Edwards’ niche in bird genetics affords opportunities to conduct fieldwork in far-flung locales. Much of his work has been conducted with species from Australia, the evolutionary “birthplace of all songbirds,” a taxonomic group to which over half of all bird species today belong. Unmolested by the glaciers that once scraped across parts of the Northern Hemisphere, Australian species inhabit a gradually changing environment that has preserved geographic distributions and caused many species’ ranges to change in concert with one another. This setting presents unusually fertile ground for big-picture questions: Can scientists detect common evolutionary histories among species now distributed across similar locales and landscapes? When species inhabit the same habitat, does that imply more similar evolutionary history than if they inhabited different habitats? At what point in time did slightly different species with similar geographic ranges diverge, and why?

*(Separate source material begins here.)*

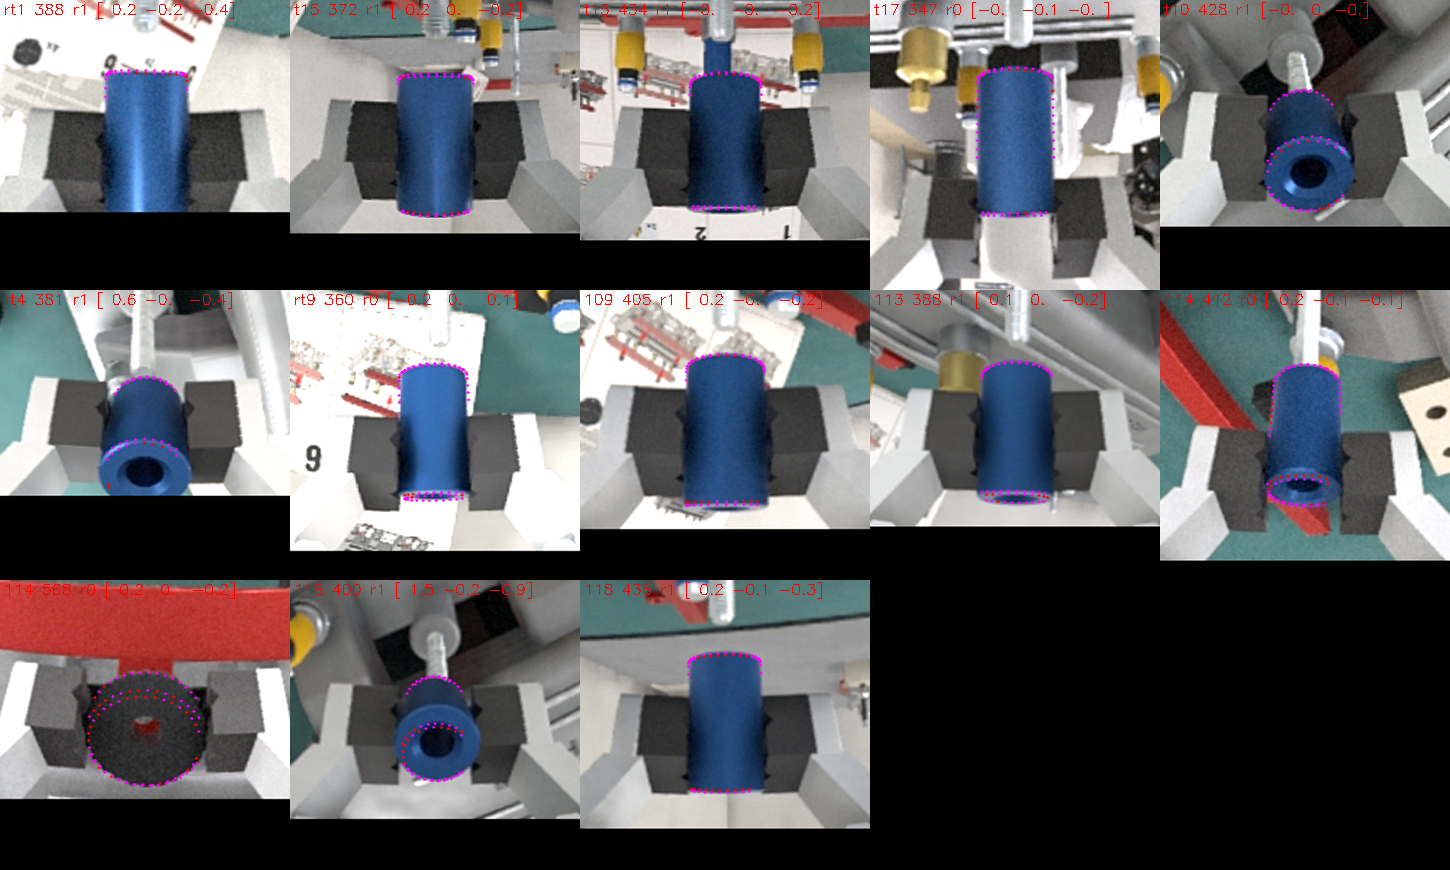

Closer to home, Edwards is studying the plight of the house finch, a species common in Massachusetts that was devastated a decade ago by a bacterial infection originating in chickens. However, the damage was not random, and Edwards is investigating the exact genetic and biochemical nature of the outbreak’s selectivity: “It culled certain sectors of the house finch population, paradoxically sparing smaller males while decimating populations of larger males,” he says.

In a broader sense, Edwards is interested in the tremendous role that disease plays as an evolutionary force. He’s studying the immunological tool kit that represents species’ first lines of disease resistance, as well as how these genes and proteins combine to protect certain birds and how they explain finches’ rebound from the catastrophe of the 1990s. These so-called histocompatibility genes are perhaps best known as the culprit behind bodily rejection of transplanted organs in humans, but Edwards says they may have a much broader impact on birds’ daily health, appearance, and attractiveness to mates than previously suspected.